Die Intensivierung der Landwirtschaft hat im 20. Jahrhundert zu einer enormen Steigerung der Erträge geführt, wird heute jedoch für die negativen Auswirkungen auf die Umwelt verantwortlich gemacht. Damit stehen moderne landwirtschaftliche Systeme der Herausforderung gegenüber, konstant hochqualitative Erträge durch eine umweltfreundliche und ressourcenschonende Produktionsweise zu erzeugen, die sowohl Ökosystemleistungen bereitstellt als auch ökonomisch sinnvoll ist.
Ausgangslage
Diversifizierte landwirtschaftliche Systeme (DLS) werden als eine Möglichkeit gesehen, hohe ökologische Vorteile und ökonomischen Nutzen bereitzustellen. Sie umfassen unterschiedliche Bewirtschaftungsmaßnahmen, die Ökosystemfunktionen (Bestäubung, Bodenbildung, Primärproduktion) und die mit ihr verbundenen Ökosystemleistungen (Bodenfruchtbarkeit, Produktivität, Widerstandsfähigkeit gegenüber externen Störungen) auf unterschiedlichen räumlichen und zeitlichen Skalen bereitstellen. Dabei lassen sich Diversifizierungsmaßnahmen in vielen landwirtschaftlichen Produktionssystemen integrieren (konventionell, integrierte und extensive Landwirtschaft). Der resultierende ökologische Nutzen kann ökonomische Vorteile auf Betriebsebene sowie auf gesellschaftlicher Ebene (Verminderung negativer Externalitäten) bringen. Die Entwicklung von umweltfreundlichen Alternativen zu Ressourcen-intensiven landwirtschaftlichen Bewirtschaftungsmaßnahmen wurde in den letzten Jahren intensiv untersucht. Obwohl Diversifizierungsmaßnahmen eine vielversprechende Alternative darstellen, sind die Implementierungsraten sehr gering. Eine Begründung für die geringe Umsetzungsrate könnte die mangelnde Kenntnis über Trade-offs und Synergien zwischen den ökologischen Vorteilen und ökonomischen Nutzen für die landwirtschaftlichen Betriebe sein. Neben dem Bestreben einiger Studien, die ökologischen sowie ökonomischen Nutzen der DF-Maßnahmen zu untersuchen (Reganold & Wachter, 2016; Seufert & Ramankutty, 2017), braucht es für politische Entscheidungsfindungen mehr Studien auf der ökonomischen und gesellschaftlichen Ebene. Eine umfassende Betrachtung des Zusammenspiels zwischen ökologischen Vorteilen und ökonomischen Nutzen der Diversifizierungsmaßnahmen für die Landwirte und für die Gesellschaft ist daher zwingend notwendig.
Datenerhebung
In diesem Artikel wurden Diversifizierungsmaßnahmen (Abb. 1) mittels einer systematischen Literaturrecherche hinsichtlich ihrer ökologischen Vorteile und ökonomischen Nutzen verglichen und überprüft, welche Diversifizierungsmaßnahmen gleichwohl ökologische Vorteile und ökonomischen Nutzen generieren. Dazu wurden diejenigen Diversifizierungsmaßnahmen identifiziert, die zu einer Win-Win-Situation und zu geringen Zielkonflikten zwischen ökologischen und ökonomischen Aspekten führen.
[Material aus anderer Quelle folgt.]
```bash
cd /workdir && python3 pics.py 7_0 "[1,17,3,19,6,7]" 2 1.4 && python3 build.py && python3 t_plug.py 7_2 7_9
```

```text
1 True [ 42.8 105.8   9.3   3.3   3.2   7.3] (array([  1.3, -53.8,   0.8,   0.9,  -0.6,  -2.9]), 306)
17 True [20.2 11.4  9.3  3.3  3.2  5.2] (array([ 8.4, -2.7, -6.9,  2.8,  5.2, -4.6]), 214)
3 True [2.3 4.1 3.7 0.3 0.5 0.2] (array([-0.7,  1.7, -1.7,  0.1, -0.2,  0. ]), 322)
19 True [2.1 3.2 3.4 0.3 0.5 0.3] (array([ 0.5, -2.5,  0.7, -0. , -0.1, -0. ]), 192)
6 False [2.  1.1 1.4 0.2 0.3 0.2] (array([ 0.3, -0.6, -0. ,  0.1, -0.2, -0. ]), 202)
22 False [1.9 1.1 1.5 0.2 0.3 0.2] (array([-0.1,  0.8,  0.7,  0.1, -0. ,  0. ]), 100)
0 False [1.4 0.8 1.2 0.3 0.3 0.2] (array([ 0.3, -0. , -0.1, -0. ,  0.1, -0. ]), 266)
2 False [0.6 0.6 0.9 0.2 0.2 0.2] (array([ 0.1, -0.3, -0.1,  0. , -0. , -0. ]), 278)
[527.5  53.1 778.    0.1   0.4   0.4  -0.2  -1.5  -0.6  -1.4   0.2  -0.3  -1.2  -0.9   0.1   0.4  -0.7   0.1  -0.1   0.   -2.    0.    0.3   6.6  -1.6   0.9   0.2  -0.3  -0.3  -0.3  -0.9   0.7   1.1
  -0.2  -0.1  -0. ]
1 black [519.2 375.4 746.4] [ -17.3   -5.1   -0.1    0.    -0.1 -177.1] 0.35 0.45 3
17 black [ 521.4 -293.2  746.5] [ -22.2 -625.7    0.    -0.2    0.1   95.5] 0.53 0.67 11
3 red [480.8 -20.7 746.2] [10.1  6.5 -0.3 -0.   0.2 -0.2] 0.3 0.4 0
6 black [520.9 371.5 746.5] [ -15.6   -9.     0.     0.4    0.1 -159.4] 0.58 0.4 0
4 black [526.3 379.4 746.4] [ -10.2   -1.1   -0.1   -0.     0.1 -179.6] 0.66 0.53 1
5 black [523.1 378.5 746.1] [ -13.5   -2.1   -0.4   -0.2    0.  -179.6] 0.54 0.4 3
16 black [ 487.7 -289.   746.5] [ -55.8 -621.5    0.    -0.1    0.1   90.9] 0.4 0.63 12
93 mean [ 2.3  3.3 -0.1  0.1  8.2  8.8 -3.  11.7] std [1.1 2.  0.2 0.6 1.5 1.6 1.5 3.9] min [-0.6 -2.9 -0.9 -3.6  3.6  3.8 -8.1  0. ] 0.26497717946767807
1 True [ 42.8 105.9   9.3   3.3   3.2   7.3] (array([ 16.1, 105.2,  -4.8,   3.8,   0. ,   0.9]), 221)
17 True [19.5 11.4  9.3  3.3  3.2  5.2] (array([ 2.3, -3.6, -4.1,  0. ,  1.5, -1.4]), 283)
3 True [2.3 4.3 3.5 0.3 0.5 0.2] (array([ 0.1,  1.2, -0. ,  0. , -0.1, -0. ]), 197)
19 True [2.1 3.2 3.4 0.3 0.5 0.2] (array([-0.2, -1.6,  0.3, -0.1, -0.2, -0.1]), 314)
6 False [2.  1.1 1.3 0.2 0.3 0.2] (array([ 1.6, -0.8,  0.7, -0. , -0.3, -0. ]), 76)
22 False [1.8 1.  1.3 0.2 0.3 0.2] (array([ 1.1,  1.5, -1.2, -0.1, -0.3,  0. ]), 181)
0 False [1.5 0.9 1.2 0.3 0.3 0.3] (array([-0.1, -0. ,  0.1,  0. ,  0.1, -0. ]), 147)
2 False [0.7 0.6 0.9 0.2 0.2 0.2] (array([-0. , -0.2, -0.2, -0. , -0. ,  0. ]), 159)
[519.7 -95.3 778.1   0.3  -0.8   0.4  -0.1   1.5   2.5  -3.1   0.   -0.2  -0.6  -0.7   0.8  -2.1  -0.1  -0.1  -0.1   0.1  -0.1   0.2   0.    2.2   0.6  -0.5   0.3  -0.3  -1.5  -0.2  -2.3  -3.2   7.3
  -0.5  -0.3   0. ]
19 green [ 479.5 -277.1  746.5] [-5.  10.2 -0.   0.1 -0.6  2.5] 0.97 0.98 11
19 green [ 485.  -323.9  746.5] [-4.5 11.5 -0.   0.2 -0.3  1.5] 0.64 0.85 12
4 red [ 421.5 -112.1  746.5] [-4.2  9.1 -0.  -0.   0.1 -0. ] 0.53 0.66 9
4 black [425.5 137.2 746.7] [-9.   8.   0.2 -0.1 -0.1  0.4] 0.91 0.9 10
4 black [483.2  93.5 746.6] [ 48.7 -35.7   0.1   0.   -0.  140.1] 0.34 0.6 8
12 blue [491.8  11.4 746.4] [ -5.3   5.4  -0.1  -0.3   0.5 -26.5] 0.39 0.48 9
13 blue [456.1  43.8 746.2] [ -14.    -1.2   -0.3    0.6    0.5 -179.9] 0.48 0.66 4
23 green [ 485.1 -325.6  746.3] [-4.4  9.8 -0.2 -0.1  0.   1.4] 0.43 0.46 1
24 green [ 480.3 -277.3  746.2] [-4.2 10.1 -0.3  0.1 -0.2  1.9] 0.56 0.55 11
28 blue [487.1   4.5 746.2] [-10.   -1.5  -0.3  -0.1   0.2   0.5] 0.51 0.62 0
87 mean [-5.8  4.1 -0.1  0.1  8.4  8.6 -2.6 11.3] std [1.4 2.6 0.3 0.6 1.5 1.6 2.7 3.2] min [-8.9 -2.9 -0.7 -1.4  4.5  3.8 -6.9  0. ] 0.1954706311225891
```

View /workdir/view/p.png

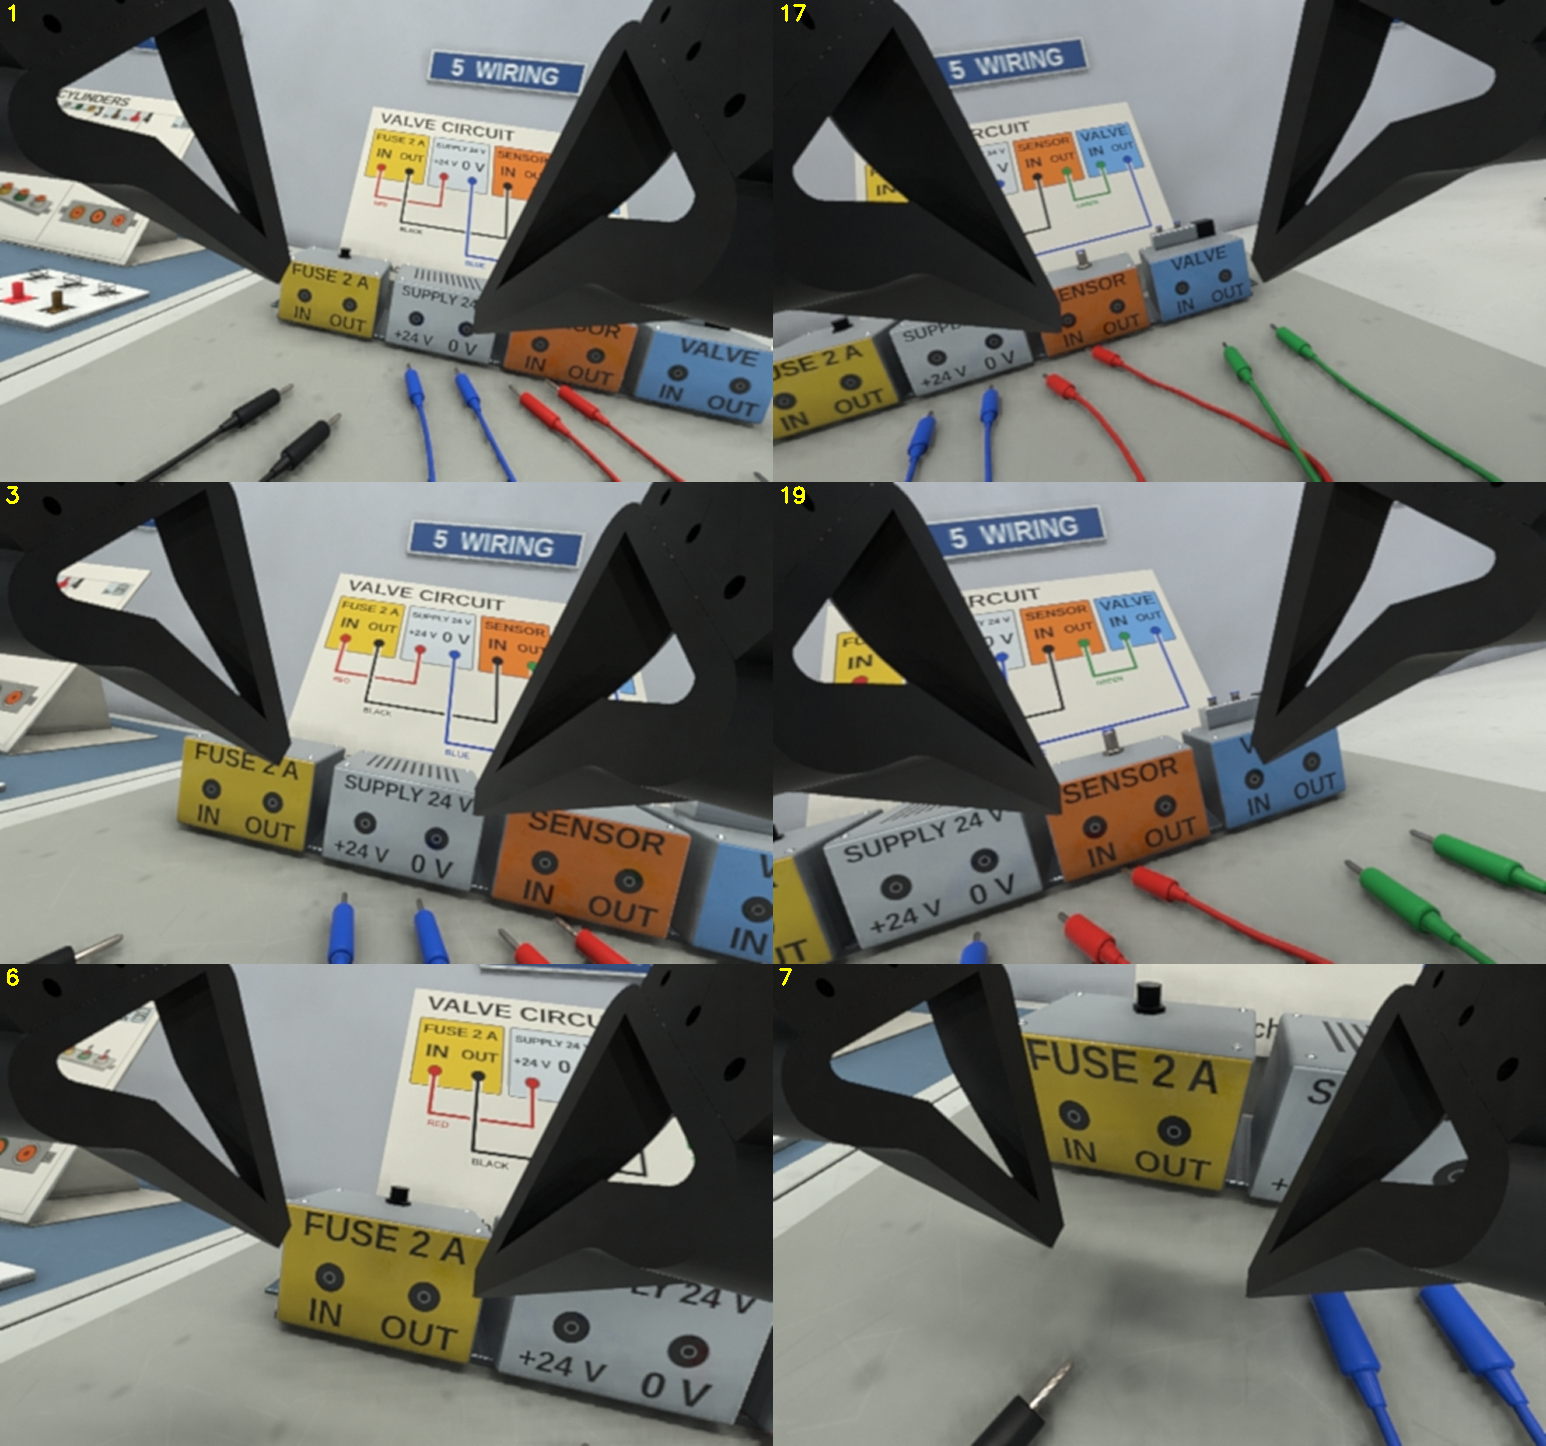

Abb. 1: Schematische Illustration eines diversifizierten landwirtschaftlichen Systems
(Quelle: J. Rosa-Schleich et al. 2019)
Insgesamt wurden 348 Artikel in die systematische Literatursynthese einbezogen (für mehr Details siehe Originalpublikation). Von diesen wurden 159 Artikel (52 Meta-Analysen, 13 quantitative Synthesen, 72 Reviews und 21 Studien) basierend auf insgesamt 10.031 Primärstudien ausgewählt und für die Ergebnisse dieser Synthese genutzt. Viele dieser Artikel untersuchen die ökologischen Vorteile z.B. Biodiversität, Nährstoffverfügbarkeit und Kohlenstoffspeicherung. Ökonomische Vorteile wie Ertragsniveau, Ertragsstabilität und Profitabilität sind relativ gut untersucht, wohingegen andere potenzielle ökonomische Vorteile (z.B. Arbeitsaufwendungen, Düngemittelaufwendungen und Maschinen-aufwendungen) für die Betriebe weniger gut untersucht sind. Die ökologischen Vorteile und ökonomischen Nutzen der Diversifizierungsmaßnahmen wurden auf Ebene der Betriebe betrachtet. Für die Synthese wurden die Diversifizierungsmaßnahmen in die „Gruppen Einzelmaßnahmen und kombinierte Maßnahmen“ unterteilt und in der Tab. 1 beschrieben.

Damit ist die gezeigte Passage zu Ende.